Похоже, не только фрейлина обладала чутким слухом, гость тоже всё понял, поскольку в комнате загремела разбитая в ярости посуда, да и голос мужчины сорвался на крик:
– Ты у меня дошутишься! Я никому два раза не повторяю, но для тебя сделаю исключение и скажу: позаботься о своём сыне, не играй судьбой Жильбера. Ты думаешь, я не понимаю, на кого ты работаешь? Это ты для Ментона стараешься. Вы надеетесь, что, обрубив мне возможность сбывать добычу, подорвёте моё влияние в Париже? Да не смешите! Я твоего красавчика Рауля на одну ладонь положу, а другой прихлопну!
Женщина молчала, и Орлова предположила, что гость попал в точку, а хозяйка оказалась к этому не готова. И точно, когда Мари-Элен заговорила, в её голосе больше не было ни высокомерия, ни иронии.
– Ты ничего не знаешь о виконте де Ментоне и при этом берёшься судить. Ты всё перепутал, даже его имя. Не Рауль, а Виктор!
Барон расхохотался, теперь уже издевался он:
– Это ты ничего не знаешь о своём родственнике. Откуда такое изумление? Ты что не знала, что вы оба – бастарды, прижитые в одной семье? Да, твоя бледность говорит сама за себя – значит, ты и впрямь не знаешь правды. Ну, так уж и быть, как своей будущей жене открою тебе старые тайны моих покойных друзей. Ведь и твой папаша – молодой Гренвиль – и герцог де Гримон считались моими друзьями…
– Когда их нет в живых, такая мразь, как ты, может безнаказанно марать память благородных людей своими домыслами, – огрызнулась женщина, но это были уже лишь слабые отзвуки прежнего высокомерия.

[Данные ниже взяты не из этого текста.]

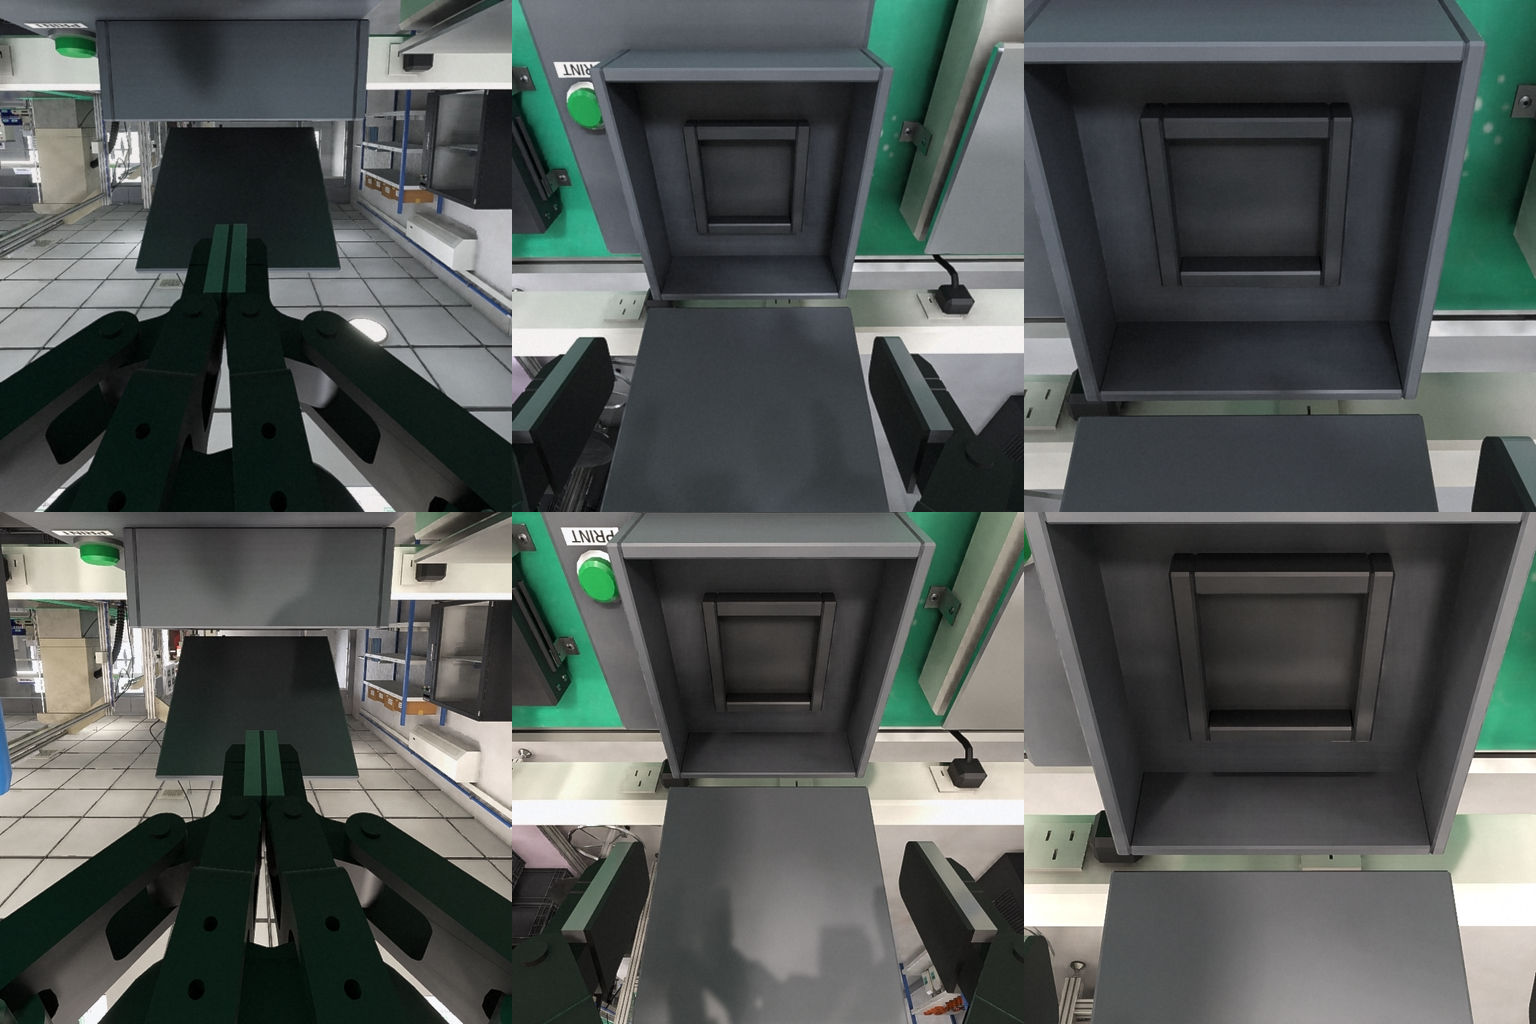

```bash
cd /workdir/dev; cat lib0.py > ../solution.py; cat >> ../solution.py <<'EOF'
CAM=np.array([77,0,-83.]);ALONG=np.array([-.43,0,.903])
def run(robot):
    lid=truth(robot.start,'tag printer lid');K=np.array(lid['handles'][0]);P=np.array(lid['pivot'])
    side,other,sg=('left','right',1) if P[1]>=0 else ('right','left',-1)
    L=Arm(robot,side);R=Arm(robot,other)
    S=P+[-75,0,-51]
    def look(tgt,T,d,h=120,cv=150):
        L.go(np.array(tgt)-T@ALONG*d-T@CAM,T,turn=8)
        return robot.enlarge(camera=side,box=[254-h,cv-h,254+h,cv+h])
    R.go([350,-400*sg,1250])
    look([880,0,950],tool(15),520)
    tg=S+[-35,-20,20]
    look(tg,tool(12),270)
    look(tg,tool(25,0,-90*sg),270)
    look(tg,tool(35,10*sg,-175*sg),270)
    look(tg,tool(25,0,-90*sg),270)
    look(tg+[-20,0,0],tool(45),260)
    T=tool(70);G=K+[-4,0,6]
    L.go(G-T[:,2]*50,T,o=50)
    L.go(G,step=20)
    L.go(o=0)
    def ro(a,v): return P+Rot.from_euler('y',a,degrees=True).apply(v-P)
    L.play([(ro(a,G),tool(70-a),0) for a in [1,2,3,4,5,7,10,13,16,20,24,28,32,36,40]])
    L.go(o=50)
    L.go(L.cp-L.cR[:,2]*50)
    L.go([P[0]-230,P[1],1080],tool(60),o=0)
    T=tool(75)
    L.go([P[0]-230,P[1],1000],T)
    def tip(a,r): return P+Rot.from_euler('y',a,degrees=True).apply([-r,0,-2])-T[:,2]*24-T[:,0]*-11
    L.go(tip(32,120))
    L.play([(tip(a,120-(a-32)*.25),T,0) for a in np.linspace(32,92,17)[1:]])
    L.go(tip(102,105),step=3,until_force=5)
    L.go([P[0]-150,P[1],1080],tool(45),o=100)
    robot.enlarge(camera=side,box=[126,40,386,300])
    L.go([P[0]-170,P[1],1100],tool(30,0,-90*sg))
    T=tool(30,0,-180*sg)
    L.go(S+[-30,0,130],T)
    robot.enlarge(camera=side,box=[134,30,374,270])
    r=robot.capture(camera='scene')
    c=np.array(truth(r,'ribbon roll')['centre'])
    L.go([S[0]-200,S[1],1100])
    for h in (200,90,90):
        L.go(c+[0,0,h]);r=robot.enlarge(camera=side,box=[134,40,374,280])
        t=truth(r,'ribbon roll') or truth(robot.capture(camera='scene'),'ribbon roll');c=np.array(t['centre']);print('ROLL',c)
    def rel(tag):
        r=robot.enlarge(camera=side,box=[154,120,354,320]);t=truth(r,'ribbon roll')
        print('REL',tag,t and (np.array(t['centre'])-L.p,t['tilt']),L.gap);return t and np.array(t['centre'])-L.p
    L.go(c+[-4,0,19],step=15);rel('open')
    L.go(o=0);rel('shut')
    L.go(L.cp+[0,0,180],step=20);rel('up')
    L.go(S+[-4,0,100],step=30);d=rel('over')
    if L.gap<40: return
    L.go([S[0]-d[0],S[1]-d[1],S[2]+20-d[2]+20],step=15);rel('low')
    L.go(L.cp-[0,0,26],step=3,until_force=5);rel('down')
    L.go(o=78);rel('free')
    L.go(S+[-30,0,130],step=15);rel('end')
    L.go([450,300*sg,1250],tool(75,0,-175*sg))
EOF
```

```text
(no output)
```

Ее собеседник громко и весело расхохотался. Орловой показалось, что «банкир Роган» больше не станет развивать болезненную тему, но тот не преминул завершить свой рассказ:
– Герцог был женат на старшей сестре твоего отца, Беатрис, а спал с виконтессой де Ментон. Он прижил с ней мальчика, и глупая женщина назвала своего бастарда в честь любовника – Раулем Артуром и даже окрестила его под этим именем. Вот только для её законного супруга это оказалось «слишком». В раздражении тот выправил прижито́му женой ублюдку метрику с именем своего легавого кобеля – Виктор, а потом сослал мать с младенцем к дальней родне. Герцог же не захотел расстраивать свою молодую жену, которая доводилась тебе тёткой, и навсегда забыл и о любовнице, и о сыне. Ну а Беатрис, в свою очередь, уговорила брата так же поступить с твоей матерью. Я сам выиграл у Гренвиля ту тысячу франков, которую граф получил за проданную в бордель Франсуазу. Кстати, самая пикантная подробность этой истории состоит как раз в том, что Франсуаза уже была беременна тобой. Так что скажи своему Раулю, чтобы не путался у меня под ногами, да и сама притихни, а то отберу у вас обоих сразу всё! Париж быстро забудет о «русской княгине», когда в твоих ломбардах и борделях станут заправлять мои люди.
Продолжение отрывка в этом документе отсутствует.